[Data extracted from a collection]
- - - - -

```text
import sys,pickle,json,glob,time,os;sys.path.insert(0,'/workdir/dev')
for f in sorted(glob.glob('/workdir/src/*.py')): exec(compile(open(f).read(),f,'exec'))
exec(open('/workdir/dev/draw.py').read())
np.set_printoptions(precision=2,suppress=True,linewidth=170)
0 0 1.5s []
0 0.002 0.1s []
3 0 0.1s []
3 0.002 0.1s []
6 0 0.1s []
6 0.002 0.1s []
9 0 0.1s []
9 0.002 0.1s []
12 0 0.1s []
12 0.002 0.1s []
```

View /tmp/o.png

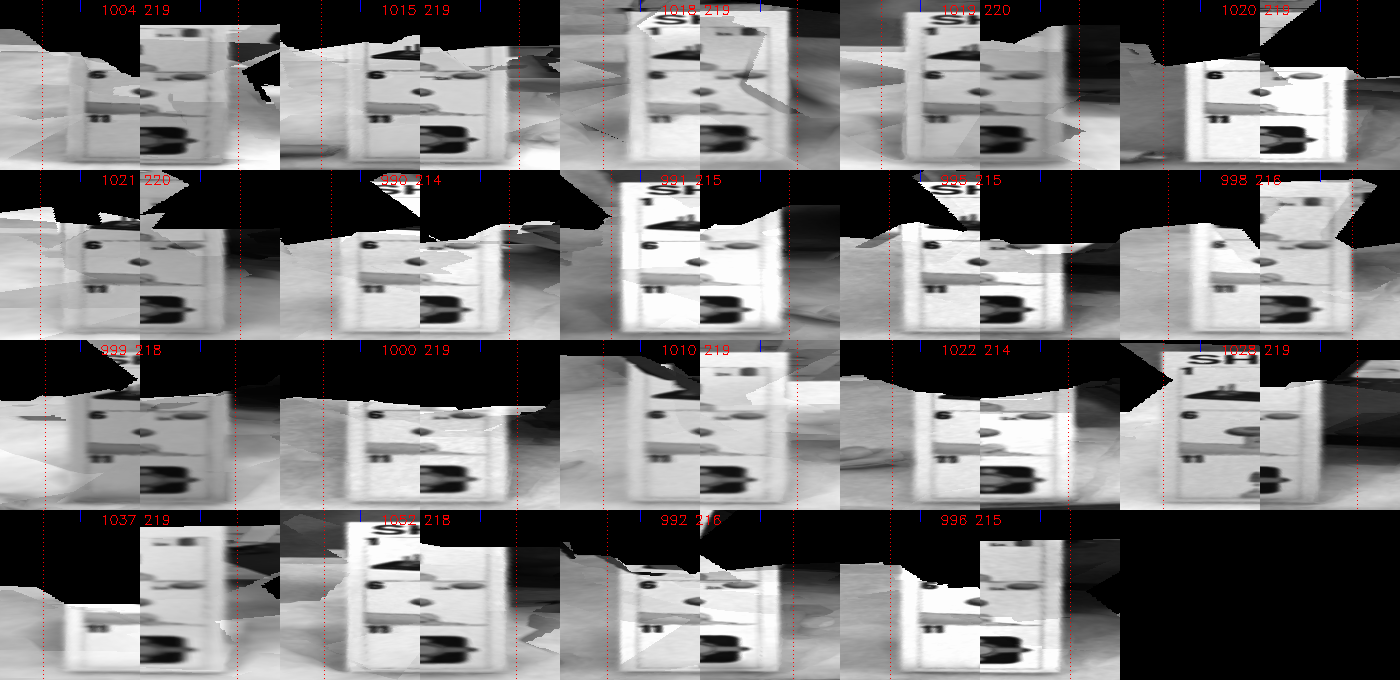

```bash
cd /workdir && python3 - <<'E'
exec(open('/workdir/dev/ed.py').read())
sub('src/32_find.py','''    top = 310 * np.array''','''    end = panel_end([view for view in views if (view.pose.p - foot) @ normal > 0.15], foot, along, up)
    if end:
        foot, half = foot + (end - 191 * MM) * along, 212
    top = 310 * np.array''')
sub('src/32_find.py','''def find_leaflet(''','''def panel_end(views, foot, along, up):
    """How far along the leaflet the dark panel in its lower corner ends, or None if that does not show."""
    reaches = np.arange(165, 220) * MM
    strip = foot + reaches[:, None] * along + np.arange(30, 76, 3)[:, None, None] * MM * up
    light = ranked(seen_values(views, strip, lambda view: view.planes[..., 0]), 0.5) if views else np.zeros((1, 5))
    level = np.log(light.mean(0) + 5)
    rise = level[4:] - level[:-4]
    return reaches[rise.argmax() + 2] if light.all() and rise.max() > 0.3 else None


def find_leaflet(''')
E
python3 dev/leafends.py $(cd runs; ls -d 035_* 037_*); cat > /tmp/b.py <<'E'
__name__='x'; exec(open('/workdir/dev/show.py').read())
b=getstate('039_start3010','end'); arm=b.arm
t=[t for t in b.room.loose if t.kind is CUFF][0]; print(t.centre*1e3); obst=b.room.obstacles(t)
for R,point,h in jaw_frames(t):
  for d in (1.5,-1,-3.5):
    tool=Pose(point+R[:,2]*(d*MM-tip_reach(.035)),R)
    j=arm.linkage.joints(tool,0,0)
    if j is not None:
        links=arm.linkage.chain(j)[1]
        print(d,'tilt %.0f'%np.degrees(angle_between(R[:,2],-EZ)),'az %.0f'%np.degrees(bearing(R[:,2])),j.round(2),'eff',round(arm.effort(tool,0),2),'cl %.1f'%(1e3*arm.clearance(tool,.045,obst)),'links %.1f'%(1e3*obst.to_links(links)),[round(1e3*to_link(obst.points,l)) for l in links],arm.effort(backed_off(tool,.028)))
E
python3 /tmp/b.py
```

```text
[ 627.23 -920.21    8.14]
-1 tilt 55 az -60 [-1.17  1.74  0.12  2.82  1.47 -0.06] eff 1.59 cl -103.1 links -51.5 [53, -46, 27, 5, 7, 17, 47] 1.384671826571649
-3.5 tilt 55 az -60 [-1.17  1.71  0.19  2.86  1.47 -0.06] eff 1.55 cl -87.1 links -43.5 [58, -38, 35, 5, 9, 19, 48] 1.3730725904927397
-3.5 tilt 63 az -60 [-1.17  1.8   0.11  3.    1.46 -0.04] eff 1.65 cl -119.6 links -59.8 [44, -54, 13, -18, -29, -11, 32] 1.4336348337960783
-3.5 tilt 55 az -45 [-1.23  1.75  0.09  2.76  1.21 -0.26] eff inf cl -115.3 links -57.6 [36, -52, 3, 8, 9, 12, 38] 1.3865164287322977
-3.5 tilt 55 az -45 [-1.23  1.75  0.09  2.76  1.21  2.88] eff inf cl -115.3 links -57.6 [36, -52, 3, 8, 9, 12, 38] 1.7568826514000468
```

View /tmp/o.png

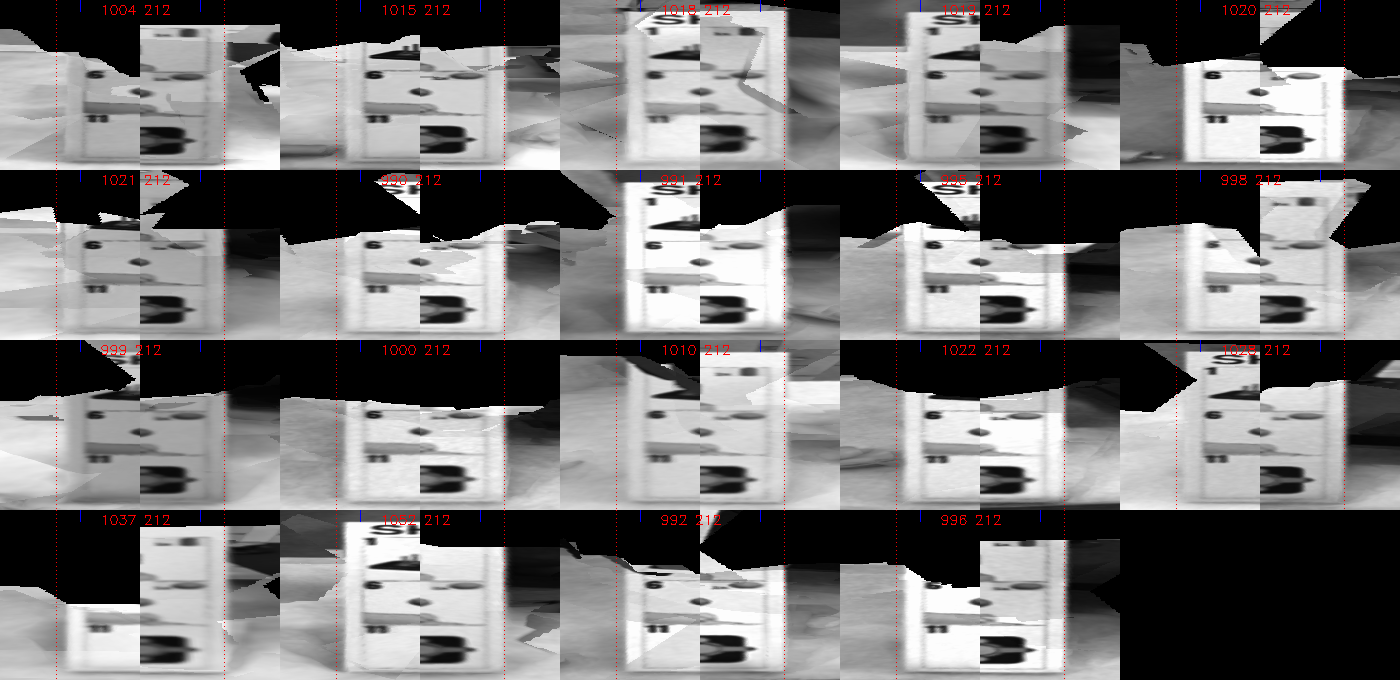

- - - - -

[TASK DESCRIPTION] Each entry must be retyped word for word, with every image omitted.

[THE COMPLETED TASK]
```text
import sys,pickle,json,glob,time,os;sys.path.insert(0,'/workdir/dev')
for f in sorted(glob.glob('/workdir/src/*.py')): exec(compile(open(f).read(),f,'exec'))
exec(open('/workdir/dev/draw.py').read())
np.set_printoptions(precision=2,suppress=True,linewidth=170)
0 0 1.5s []
0 0.002 0.1s []
3 0 0.1s []
3 0.002 0.1s []
6 0 0.1s []
6 0.002 0.1s []
9 0 0.1s []
9 0.002 0.1s []
12 0 0.1s []
12 0.002 0.1s []
```

View /tmp/o.png


```bash
cd /workdir && python3 - <<'E'
exec(open('/workdir/dev/ed.py').read())
sub('src/32_find.py','''    top = 310 * np.array''','''    end = panel_end([view for view in views if (view.pose.p - foot) @ normal > 0.15], foot, along, up)
    if end:
        foot, half = foot + (end - 191 * MM) * along, 212
    top = 310 * np.array''')
sub('src/32_find.py','''def find_leaflet(''','''def panel_end(views, foot, along, up):
    """How far along the leaflet the dark panel in its lower corner ends, or None if that does not show."""
    reaches = np.arange(165, 220) * MM
    strip = foot + reaches[:, None] * along + np.arange(30, 76, 3)[:, None, None] * MM * up
    light = ranked(seen_values(views, strip, lambda view: view.planes[..., 0]), 0.5) if views else np.zeros((1, 5))
    level = np.log(light.mean(0) + 5)
    rise = level[4:] - level[:-4]
    return reaches[rise.argmax() + 2] if light.all() and rise.max() > 0.3 else None


def find_leaflet(''')
E
python3 dev/leafends.py $(cd runs; ls -d 035_* 037_*); cat > /tmp/b.py <<'E'
__name__='x'; exec(open('/workdir/dev/show.py').read())
b=getstate('039_start3010','end'); arm=b.arm
t=[t for t in b.room.loose if t.kind is CUFF][0]; print(t.centre*1e3); obst=b.room.obstacles(t)
for R,point,h in jaw_frames(t):
  for d in (1.5,-1,-3.5):
    tool=Pose(point+R[:,2]*(d*MM-tip_reach(.035)),R)
    j=arm.linkage.joints(tool,0,0)
    if j is not None:
        links=arm.linkage.chain(j)[1]
        print(d,'tilt %.0f'%np.degrees(angle_between(R[:,2],-EZ)),'az %.0f'%np.degrees(bearing(R[:,2])),j.round(2),'eff',round(arm.effort(tool,0),2),'cl %.1f'%(1e3*arm.clearance(tool,.045,obst)),'links %.1f'%(1e3*obst.to_links(links)),[round(1e3*to_link(obst.points,l)) for l in links],arm.effort(backed_off(tool,.028)))
E
python3 /tmp/b.py
```

```text
[ 627.23 -920.21    8.14]
-1 tilt 55 az -60 [-1.17  1.74  0.12  2.82  1.47 -0.06] eff 1.59 cl -103.1 links -51.5 [53, -46, 27, 5, 7, 17, 47] 1.384671826571649
-3.5 tilt 55 az -60 [-1.17  1.71  0.19  2.86  1.47 -0.06] eff 1.55 cl -87.1 links -43.5 [58, -38, 35, 5, 9, 19, 48] 1.3730725904927397
-3.5 tilt 63 az -60 [-1.17  1.8   0.11  3.    1.46 -0.04] eff 1.65 cl -119.6 links -59.8 [44, -54, 13, -18, -29, -11, 32] 1.4336348337960783
-3.5 tilt 55 az -45 [-1.23  1.75  0.09  2.76  1.21 -0.26] eff inf cl -115.3 links -57.6 [36, -52, 3, 8, 9, 12, 38] 1.3865164287322977
-3.5 tilt 55 az -45 [-1.23  1.75  0.09  2.76  1.21  2.88] eff inf cl -115.3 links -57.6 [36, -52, 3, 8, 9, 12, 38] 1.7568826514000468
```

View /tmp/o.png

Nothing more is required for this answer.